Thanksgiving is the perfect time to remember what goes into making our food.
Thanksgiving -- let's eat! America's most food-focused holiday traces its roots back to the abundant feast that Pilgrims and Native Americans enjoyed together in the fall of 1621.
Not even half of the 100 or so Mayflower Pilgrims and crew who'd arrived at Plymouth Rock the previous December survived their first, grim year in the New World ("new," of course, only to those undocumented immigrants -- not to the local citizens). Still, to celebrate and offer thanks for their survival, the English migrants planned a communal meal following the fall harvest. And in appreciation to the Wampanoag for teaching them to raise corn and gather the region's seafood, they also invited Massasoit, the tribe's leader, to join them. He did, surprising the hosts by arriving with 90 members of his community. But they didn't come empty-handed, instead bringing much of the fare for what became a sumptuous, three-day banquet featuring venison, duck, geese, wild furkees (Wampanoag for gobblers), eels, mussels, lobster, gooseberries, plums, cornmeal pudding, popcorn balls (who knew!), barley beer and fortified wine. And you thought you overate at Thanksgiving!
But this was not the first precursor of our annual November food-a-palooza. Texans assert the tradition began near El Paso in 1598, when the Manso and Piro tribes roasted fowl and fish for a lost and bedraggled group of Spanish colonizers. Floridians insist that the firstest-of-all Thanksgiving was in 1565, when the Timucuans shared a stew of salt pork and garbanzo beans with Spanish settlers at St. Augustine.
Interesting tidbits, but today, the big question is not who held the first celebratory feast of thanks, but what exactly we're celebrating. America certainly has an abundance of food (even though many Americans do not), yet we face a momentous choice: A food future rooted in the ethic of sustainable agri culture or in exploitative agri-industry.

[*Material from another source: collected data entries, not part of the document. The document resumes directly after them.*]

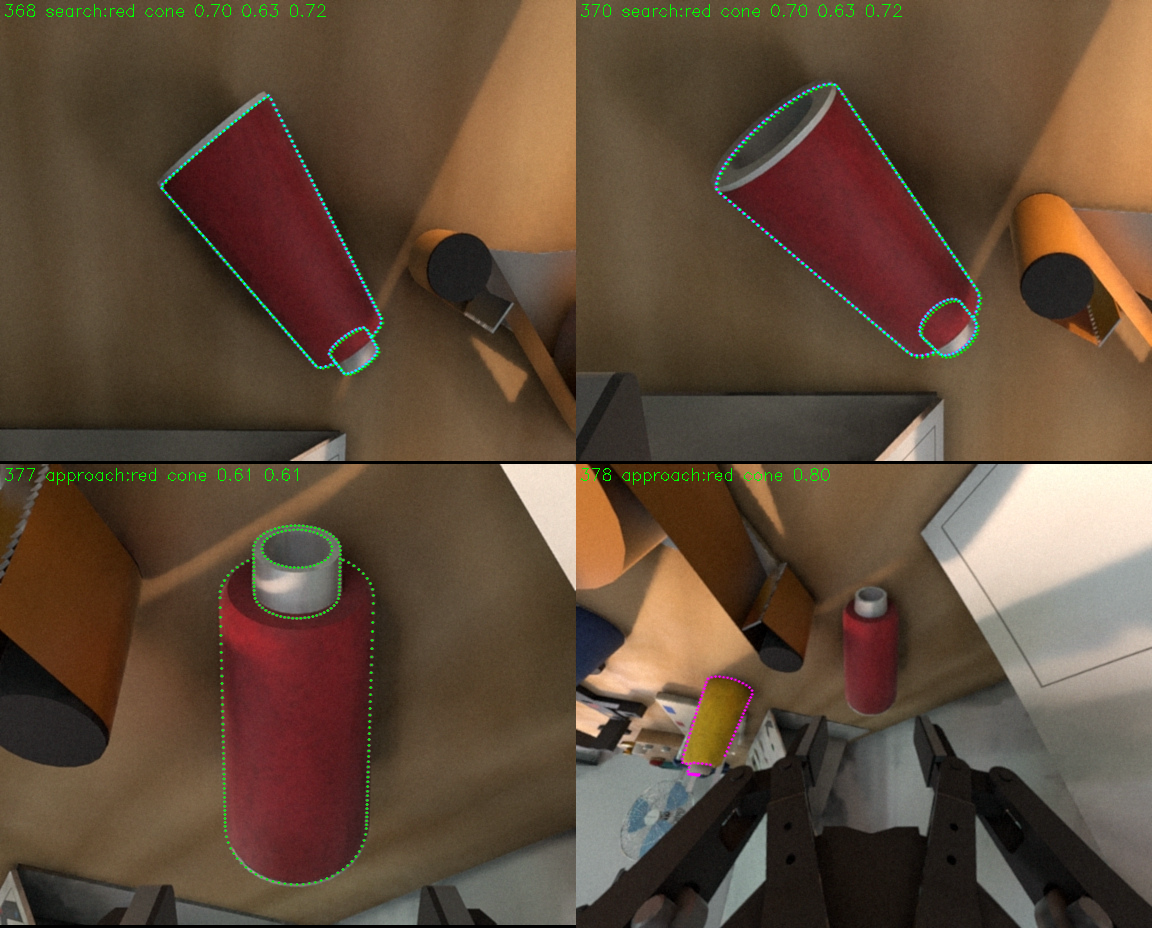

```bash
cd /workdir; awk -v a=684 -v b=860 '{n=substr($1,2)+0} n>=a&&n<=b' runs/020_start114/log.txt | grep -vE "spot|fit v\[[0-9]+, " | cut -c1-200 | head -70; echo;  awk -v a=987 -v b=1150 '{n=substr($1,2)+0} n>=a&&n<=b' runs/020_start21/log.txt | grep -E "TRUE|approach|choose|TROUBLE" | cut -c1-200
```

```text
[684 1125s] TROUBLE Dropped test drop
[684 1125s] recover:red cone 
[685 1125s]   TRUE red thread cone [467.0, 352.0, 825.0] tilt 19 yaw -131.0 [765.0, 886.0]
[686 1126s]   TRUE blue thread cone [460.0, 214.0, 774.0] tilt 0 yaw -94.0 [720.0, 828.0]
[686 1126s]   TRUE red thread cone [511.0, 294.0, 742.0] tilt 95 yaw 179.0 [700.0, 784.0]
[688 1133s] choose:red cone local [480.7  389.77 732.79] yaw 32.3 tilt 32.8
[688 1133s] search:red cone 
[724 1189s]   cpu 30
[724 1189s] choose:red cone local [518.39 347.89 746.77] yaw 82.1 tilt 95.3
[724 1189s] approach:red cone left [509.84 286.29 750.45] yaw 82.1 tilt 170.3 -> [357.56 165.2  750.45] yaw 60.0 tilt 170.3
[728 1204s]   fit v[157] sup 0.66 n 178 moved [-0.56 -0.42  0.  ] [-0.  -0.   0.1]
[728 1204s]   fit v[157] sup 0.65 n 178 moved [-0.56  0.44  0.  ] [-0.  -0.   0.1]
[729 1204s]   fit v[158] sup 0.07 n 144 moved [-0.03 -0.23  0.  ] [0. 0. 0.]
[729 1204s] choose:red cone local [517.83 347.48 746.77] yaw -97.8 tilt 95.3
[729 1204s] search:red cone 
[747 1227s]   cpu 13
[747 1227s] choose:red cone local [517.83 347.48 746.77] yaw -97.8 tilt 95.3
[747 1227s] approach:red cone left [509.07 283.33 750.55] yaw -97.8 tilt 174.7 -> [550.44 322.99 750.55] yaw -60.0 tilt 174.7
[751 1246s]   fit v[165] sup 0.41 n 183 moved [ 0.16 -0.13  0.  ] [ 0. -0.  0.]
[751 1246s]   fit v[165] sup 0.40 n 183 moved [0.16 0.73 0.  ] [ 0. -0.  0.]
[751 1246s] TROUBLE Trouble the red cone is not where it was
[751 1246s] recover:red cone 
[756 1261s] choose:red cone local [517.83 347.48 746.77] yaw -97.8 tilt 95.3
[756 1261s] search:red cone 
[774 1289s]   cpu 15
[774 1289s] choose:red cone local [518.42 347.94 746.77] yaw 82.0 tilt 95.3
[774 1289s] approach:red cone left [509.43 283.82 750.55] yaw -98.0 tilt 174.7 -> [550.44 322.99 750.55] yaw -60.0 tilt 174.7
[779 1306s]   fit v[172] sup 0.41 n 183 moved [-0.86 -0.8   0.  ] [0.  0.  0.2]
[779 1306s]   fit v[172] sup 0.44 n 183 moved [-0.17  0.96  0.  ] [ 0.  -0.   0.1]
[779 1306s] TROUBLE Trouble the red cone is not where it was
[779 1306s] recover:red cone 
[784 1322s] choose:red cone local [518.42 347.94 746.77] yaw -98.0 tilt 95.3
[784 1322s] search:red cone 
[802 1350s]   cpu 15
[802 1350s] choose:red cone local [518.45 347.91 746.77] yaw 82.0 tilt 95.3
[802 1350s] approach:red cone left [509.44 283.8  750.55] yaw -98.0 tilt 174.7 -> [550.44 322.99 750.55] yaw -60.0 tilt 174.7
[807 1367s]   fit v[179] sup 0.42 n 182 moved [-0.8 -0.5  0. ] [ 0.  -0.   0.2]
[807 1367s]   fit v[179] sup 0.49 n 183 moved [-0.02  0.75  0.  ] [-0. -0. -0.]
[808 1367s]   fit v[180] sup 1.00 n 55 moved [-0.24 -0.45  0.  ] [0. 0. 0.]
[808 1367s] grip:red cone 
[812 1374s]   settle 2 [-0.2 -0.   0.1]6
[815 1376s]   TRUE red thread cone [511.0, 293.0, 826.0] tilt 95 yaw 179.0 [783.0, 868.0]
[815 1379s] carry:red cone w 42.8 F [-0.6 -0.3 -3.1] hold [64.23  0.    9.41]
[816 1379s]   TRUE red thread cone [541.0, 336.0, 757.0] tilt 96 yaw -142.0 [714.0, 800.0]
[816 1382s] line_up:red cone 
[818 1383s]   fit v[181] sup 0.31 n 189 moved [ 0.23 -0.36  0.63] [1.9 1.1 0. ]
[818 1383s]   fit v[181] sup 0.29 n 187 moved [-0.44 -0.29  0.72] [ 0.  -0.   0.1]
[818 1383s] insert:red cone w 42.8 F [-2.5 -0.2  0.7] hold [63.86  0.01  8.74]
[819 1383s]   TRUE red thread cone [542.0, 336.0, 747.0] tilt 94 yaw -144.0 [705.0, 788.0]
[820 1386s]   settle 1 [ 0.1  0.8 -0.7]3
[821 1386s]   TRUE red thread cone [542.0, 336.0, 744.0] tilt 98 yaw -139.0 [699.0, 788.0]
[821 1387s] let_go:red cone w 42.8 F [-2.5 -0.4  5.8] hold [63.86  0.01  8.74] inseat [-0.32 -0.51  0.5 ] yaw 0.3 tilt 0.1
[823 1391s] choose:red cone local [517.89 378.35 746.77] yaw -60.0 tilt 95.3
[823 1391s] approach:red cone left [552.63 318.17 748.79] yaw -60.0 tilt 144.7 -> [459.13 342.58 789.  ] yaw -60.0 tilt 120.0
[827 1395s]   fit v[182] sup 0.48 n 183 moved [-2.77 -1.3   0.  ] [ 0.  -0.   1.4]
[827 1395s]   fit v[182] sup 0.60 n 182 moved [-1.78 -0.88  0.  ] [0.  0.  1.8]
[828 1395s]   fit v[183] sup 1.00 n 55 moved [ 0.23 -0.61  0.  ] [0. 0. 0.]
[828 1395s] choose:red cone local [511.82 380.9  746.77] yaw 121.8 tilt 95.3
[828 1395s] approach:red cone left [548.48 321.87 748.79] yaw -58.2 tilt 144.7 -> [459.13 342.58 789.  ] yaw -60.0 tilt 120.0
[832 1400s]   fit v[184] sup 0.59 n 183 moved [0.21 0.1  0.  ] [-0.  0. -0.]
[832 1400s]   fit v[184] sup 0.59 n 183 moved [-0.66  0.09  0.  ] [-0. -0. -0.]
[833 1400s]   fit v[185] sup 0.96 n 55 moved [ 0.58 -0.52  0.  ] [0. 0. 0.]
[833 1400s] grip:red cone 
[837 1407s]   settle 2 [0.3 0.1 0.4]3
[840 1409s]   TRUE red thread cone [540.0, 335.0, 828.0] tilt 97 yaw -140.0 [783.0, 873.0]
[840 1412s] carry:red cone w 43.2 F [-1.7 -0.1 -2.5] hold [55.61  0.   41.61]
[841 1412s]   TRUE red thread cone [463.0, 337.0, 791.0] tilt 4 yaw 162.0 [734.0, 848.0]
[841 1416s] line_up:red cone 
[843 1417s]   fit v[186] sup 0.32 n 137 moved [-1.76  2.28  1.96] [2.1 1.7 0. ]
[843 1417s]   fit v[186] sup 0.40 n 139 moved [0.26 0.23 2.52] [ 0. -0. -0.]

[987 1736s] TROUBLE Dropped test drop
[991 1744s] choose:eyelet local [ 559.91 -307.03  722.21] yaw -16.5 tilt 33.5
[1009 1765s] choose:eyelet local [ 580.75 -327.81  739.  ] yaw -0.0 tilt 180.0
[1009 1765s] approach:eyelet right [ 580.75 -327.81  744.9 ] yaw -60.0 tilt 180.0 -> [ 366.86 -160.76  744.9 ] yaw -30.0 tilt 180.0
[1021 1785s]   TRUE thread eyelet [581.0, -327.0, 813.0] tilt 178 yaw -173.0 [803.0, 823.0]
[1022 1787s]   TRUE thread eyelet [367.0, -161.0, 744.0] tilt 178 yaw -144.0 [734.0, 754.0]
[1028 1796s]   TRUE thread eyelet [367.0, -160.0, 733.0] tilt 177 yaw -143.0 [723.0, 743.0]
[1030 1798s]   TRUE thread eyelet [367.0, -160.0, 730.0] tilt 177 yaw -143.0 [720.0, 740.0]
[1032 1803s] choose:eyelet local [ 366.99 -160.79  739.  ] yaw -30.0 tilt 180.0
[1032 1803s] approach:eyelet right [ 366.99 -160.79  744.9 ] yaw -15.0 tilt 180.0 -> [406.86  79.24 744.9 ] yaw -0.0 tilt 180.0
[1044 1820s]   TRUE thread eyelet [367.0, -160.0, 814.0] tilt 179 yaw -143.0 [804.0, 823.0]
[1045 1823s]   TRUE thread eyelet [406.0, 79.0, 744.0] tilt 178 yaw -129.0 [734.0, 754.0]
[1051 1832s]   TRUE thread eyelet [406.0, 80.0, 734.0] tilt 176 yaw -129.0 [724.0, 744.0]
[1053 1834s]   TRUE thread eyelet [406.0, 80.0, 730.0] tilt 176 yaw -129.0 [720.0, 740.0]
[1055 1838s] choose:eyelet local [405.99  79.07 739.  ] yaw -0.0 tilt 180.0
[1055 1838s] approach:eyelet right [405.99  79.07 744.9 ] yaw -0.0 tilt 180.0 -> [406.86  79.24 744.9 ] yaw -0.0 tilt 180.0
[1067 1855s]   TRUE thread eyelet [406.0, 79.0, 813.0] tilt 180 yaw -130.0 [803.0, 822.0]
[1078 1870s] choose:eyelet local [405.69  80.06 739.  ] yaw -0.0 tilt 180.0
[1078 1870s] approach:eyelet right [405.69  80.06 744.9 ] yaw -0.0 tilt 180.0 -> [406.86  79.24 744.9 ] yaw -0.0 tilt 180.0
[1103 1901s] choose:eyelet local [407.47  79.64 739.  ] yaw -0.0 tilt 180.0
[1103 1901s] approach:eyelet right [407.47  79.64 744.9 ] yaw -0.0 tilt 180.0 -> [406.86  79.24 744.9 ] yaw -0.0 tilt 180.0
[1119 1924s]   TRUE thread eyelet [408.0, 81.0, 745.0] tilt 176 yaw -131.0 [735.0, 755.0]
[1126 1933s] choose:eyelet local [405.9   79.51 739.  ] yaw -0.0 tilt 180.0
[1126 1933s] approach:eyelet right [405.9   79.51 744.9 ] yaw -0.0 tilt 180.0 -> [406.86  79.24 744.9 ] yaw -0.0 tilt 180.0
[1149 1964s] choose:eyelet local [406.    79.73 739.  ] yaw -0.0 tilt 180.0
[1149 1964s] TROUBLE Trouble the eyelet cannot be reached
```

The conglomeratized, Wall Streetized, monopolized, globalized, chemicalized and plasticized model of treating dinner as just another manufactured product is presently dominant. Big Food has gained this control, not because its product is superior, but because, for the past 70 years, the corporate powers have ruthlessly abused their financial, marketing and political muscle to bully and shove aside anyone in their way.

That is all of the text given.